DOGE’s OI remained stable, indicating trader repositioning in derivatives.
Are all the signs pointing to a classic stealth phase?
Dogecoin [DOGE] continues to bleed under pressure, caught in a cascade of long squeezes that’s kept it pinned in the red. But beneath the surface, something interesting is unfolding.
Despite the downside volatility, Open Interest (OI) has remained range-bound between $2.65 billion and $3.70 billion, signaling that liquidity isn’t exiting the market. Instead, derivatives traders are quietly repositioning.
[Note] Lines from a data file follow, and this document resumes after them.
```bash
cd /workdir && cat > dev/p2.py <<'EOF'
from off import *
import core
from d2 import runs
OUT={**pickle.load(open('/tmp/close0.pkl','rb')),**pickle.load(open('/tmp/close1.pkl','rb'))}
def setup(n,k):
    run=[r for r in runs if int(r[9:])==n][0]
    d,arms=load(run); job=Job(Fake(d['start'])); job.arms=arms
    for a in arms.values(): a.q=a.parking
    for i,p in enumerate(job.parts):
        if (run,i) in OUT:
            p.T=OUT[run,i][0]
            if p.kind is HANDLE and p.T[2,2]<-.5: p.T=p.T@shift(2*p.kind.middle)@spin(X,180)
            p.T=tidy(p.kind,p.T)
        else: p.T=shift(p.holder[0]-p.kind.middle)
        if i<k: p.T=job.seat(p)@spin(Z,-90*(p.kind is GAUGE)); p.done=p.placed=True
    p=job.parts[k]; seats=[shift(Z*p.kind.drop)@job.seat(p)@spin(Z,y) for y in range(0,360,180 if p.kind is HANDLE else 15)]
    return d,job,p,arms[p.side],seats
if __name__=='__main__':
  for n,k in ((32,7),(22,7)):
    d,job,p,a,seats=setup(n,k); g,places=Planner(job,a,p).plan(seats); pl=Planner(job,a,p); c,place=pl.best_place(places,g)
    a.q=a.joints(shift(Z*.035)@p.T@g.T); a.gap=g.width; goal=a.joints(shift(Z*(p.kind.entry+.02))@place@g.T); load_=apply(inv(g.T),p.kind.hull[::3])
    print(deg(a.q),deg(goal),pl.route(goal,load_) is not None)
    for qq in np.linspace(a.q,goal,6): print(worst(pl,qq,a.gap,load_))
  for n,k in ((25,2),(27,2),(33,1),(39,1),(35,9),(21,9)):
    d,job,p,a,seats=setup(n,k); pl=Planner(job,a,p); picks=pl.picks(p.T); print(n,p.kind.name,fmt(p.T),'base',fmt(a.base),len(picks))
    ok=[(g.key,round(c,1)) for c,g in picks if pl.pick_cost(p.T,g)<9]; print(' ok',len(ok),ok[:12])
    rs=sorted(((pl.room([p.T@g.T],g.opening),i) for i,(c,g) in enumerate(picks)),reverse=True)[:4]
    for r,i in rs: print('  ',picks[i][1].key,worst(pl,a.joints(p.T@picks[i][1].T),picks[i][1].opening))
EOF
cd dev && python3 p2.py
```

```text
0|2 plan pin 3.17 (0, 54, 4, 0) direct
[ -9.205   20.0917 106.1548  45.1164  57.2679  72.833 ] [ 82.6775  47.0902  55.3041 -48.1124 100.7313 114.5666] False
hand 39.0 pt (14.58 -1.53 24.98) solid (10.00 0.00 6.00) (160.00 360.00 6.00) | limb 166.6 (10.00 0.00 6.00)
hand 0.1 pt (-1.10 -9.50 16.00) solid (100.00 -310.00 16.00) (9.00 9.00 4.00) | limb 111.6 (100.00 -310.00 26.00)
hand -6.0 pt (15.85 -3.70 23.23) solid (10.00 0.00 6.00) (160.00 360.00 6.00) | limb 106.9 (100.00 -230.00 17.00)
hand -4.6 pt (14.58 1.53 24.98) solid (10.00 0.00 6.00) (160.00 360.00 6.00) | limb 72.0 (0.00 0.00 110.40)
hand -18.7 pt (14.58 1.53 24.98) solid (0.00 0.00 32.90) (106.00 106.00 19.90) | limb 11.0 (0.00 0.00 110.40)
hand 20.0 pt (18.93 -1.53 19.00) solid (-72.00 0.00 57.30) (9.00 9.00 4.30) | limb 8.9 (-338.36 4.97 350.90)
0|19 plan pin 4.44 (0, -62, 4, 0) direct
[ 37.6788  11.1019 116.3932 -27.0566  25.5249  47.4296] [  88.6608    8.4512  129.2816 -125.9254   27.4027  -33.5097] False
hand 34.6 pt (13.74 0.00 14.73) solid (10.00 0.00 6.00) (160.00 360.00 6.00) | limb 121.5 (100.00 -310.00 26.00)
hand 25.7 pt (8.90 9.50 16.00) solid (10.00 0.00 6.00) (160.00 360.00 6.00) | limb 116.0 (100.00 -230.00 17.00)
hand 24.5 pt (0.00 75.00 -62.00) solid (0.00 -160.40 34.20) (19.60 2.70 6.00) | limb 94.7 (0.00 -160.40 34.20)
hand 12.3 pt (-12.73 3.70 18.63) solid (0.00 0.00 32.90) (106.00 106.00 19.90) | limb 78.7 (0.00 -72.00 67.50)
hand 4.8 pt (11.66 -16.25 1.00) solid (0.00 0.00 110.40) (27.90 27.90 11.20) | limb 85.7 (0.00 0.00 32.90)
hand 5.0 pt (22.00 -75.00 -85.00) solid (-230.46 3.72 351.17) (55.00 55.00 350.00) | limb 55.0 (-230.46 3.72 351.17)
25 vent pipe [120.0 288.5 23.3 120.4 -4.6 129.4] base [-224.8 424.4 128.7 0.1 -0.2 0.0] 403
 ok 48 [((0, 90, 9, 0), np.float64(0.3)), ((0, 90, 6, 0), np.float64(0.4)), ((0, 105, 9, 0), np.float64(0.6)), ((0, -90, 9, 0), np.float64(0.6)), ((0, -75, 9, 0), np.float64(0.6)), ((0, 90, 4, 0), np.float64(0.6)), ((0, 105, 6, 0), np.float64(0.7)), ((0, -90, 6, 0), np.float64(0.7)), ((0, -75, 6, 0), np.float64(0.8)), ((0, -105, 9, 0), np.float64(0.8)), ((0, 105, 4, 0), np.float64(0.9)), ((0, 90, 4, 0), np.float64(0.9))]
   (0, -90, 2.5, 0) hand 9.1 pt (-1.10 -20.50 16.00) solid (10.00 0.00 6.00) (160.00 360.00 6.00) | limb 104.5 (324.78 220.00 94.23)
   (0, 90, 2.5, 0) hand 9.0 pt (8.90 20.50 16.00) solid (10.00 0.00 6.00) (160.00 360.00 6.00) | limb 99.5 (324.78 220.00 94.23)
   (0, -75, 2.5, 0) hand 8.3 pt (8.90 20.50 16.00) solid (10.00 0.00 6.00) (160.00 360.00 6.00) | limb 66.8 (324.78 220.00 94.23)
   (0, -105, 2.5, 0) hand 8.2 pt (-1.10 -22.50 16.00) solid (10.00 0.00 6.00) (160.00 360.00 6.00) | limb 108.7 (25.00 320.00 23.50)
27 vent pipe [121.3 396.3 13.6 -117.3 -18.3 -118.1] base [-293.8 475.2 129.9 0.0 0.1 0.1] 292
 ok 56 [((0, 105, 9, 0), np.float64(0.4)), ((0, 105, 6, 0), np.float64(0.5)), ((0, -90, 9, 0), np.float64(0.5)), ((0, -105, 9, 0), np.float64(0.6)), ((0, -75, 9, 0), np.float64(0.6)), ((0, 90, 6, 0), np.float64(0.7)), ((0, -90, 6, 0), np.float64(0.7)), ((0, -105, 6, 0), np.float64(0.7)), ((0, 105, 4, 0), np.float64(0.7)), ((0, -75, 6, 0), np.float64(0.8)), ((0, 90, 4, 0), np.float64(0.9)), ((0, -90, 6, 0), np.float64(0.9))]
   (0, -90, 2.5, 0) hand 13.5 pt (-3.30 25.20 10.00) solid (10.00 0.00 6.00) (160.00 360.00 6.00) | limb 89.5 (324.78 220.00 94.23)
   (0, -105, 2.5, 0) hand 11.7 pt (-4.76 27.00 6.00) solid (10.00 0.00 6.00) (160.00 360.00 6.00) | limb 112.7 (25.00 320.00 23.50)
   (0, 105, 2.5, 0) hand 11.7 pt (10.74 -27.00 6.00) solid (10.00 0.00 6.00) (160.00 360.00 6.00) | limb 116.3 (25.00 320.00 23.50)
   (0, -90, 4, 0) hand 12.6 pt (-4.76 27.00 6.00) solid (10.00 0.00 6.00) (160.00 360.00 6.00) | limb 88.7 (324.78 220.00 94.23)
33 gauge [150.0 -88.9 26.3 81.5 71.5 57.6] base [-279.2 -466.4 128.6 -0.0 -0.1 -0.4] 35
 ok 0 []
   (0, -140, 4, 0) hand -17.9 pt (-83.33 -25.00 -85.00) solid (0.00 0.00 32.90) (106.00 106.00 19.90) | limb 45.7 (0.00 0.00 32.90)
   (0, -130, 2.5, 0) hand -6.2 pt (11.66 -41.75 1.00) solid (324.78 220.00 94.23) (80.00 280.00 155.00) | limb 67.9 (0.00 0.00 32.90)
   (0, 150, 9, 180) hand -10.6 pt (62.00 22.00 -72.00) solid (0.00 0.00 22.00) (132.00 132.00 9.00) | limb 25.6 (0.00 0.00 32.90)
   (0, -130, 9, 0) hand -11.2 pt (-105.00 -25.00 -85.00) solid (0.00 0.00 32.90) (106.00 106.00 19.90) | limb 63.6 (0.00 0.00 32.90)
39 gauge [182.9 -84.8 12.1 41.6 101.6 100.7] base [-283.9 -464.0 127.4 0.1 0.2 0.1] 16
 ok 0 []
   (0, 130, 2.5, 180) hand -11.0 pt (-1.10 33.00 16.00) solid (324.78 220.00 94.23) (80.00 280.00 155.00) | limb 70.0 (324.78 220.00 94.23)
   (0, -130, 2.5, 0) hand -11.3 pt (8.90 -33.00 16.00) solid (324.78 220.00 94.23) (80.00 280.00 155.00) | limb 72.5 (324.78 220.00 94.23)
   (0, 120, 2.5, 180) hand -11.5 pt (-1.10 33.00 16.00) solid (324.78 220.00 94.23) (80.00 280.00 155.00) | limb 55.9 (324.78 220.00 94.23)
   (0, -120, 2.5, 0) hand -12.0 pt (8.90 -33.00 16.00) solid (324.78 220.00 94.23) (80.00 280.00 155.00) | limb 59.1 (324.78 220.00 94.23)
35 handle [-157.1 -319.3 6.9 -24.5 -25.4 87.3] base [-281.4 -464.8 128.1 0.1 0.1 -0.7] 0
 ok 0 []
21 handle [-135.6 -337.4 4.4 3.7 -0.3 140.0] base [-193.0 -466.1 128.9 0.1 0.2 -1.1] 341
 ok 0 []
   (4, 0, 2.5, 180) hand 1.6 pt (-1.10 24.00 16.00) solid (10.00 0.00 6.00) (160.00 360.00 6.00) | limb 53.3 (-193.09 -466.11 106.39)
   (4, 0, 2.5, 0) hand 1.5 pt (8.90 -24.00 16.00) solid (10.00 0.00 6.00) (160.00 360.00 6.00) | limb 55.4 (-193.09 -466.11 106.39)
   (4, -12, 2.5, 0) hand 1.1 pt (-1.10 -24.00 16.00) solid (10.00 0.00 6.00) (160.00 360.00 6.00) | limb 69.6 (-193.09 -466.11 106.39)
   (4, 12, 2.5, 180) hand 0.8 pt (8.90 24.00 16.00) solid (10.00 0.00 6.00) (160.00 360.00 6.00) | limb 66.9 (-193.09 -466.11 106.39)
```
On-chain, however, both new and daily active addresses are flat. In other words, there’s no sign of crowd-driven momentum yet – no “hype” spikes, no social buzz. The crowd’s in full “wait and see” mode.
According to AMBCrypto, this phase usually marks the point where smart money starts laying serious groundwork for the next major move.
DOGE whales are following the classic playbook
As AMBCrypto highlighted, Dogecoin’s consolidation during heightened market FUD stands out as a structurally bullish signal.
While most top-cap assets are breaking down, DOGE is holding its range. Case in point: Ripple [XRP] has already lost its critical $2.34 support, exposing it to potential further downside.
In a market this volatile, it’s survival of the strongest support.
Assets across the board are being stress-tested, and those failing to defend key levels risk accelerating into deeper corrections. DOGE, for now, is showing resilience where it counts.
And it looks like smart money is strategizing around that playbook.
On the 26th of May, 200 million DOGE were pulled from Robinhood. The result? Dogecoin snapped a three-day losing streak and bounced right off the edge of its $0.21 support.
Source: TradingView (DOGE/USDT)
This resilience isn’t just luck.
With the broader market stuck in a chop zone and patience wearing thin, holding key levels becomes a pressure test for conviction.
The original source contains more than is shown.